Il mio giudizio per questo Argo Iro Plus è, nel complesso, buono avendo apprezzato la velocità con cui abbassa la temperatura e facilità di utilizzo. Il suo principale punto debole è l’eccessiva rumorosità durante il raffreddamento, il che potrebbe rendere impossibile l’impiego di notte pur inserendo la specifica funzione Sleep. Altro limite emerso nel corso della recensione riguarda l’impiego come deumidificatore. In tale condizione è bene disporre di uno scarico nelle immediate vicinanze dove collegare il tubo della condensa, altrimenti è necessario posizionare un contenitore molto capiente per evitare il rischio di fuoriuscita dell’acqua.

Electrolux EXP26U758CW

Electrolux EXP26U758CW

Pro

  • Bassa rumorosità
  • Consumi contenuti
  • Facilità di utilizzo
  • Design elegante

Contro

  • Non viene fornito il tubo per lo scarico della condensa

Avendo la necessità di rinfrescare in maniera efficace un piccolo ambiente domestico, una buona soluzione è rappresentata dal climatizzatore portatile Electrolux EXP26U758CW.

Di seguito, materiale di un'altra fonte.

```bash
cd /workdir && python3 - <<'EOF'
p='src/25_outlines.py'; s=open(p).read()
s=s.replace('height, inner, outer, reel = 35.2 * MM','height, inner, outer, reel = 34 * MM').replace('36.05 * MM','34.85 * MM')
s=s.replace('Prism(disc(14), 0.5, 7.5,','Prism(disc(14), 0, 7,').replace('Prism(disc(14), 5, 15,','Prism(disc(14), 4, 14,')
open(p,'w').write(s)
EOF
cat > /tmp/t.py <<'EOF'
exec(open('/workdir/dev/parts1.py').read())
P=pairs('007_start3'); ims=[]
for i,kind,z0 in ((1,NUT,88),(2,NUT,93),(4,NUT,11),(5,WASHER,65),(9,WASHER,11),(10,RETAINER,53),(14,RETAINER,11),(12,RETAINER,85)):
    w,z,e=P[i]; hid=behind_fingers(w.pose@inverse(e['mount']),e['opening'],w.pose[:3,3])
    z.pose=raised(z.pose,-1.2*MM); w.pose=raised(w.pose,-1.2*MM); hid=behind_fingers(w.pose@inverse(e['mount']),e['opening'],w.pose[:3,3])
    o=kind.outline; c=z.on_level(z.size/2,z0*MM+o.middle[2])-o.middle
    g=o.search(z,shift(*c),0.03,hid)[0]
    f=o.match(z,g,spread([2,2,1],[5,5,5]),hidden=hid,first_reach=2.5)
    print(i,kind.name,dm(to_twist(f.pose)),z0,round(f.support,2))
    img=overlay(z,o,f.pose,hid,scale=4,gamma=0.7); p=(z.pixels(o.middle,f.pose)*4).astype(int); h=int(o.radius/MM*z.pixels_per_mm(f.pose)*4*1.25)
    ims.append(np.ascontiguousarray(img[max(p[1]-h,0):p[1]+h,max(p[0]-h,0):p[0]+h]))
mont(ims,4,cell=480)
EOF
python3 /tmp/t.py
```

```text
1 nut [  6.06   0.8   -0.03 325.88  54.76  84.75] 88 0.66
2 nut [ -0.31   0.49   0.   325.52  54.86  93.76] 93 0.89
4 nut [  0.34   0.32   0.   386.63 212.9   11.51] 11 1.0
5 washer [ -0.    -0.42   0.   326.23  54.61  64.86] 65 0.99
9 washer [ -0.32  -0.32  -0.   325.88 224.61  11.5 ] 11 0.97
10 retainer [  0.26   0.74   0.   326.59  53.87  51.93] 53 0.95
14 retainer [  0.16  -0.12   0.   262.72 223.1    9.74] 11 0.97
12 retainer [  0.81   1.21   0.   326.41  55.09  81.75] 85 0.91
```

Il design ricercato permette di posizionare l’apparecchio ovunque si desideri, mentre le ruote e la pratica maniglia di spostarlo con estrema comodità. Altrettanto funzionale è il pannello dei comandi con display integrato, senza dimenticare la dotazione di un telecomando per effettuare ogni impostazione stando comodamente seduti sul divano o direttamente dal letto.

Le funzioni sono complete ma nel contempo essenziali e permettono di fissare la temperatura, velocità della ventola, impostare un timer per la partenza o lo spegnimento, nonché selezionare una delle modalità disponibili (Auto, Dry, Raffrescamento e Ventola).

Disponiamo anche della possibilità di attivare l’oscillazione dei deflettori per meglio orientare il flusso d’aria fresca e impostare la funzione Sleep (solo per modalità Raffrescamento e Auto), in modo da limitare al minimo la rumorosità.

Electrolux EXP26U758CW offre una potenza di 10mila BTU, il che consente di abbassare la temperatura in un ambiente di circa 30 metri quadri in tempi abbastanza brevi. Grazie ad una classe di efficienza energetica A++ il consumo è di 0,8 kWh all’ora, mentre la massima pressione sonora raggiunge i 60 dB.

Ricordo che per l’utilizzo è necessario collegare un tubo di circa 15 cm di diametro verso l’esterno per consentire il passaggio dell’aria calda e uno di più piccole dimensioni (un classico tubo da giardino da acquistare a parte), per lo scarico diretto della condensa durante la modalità Dry.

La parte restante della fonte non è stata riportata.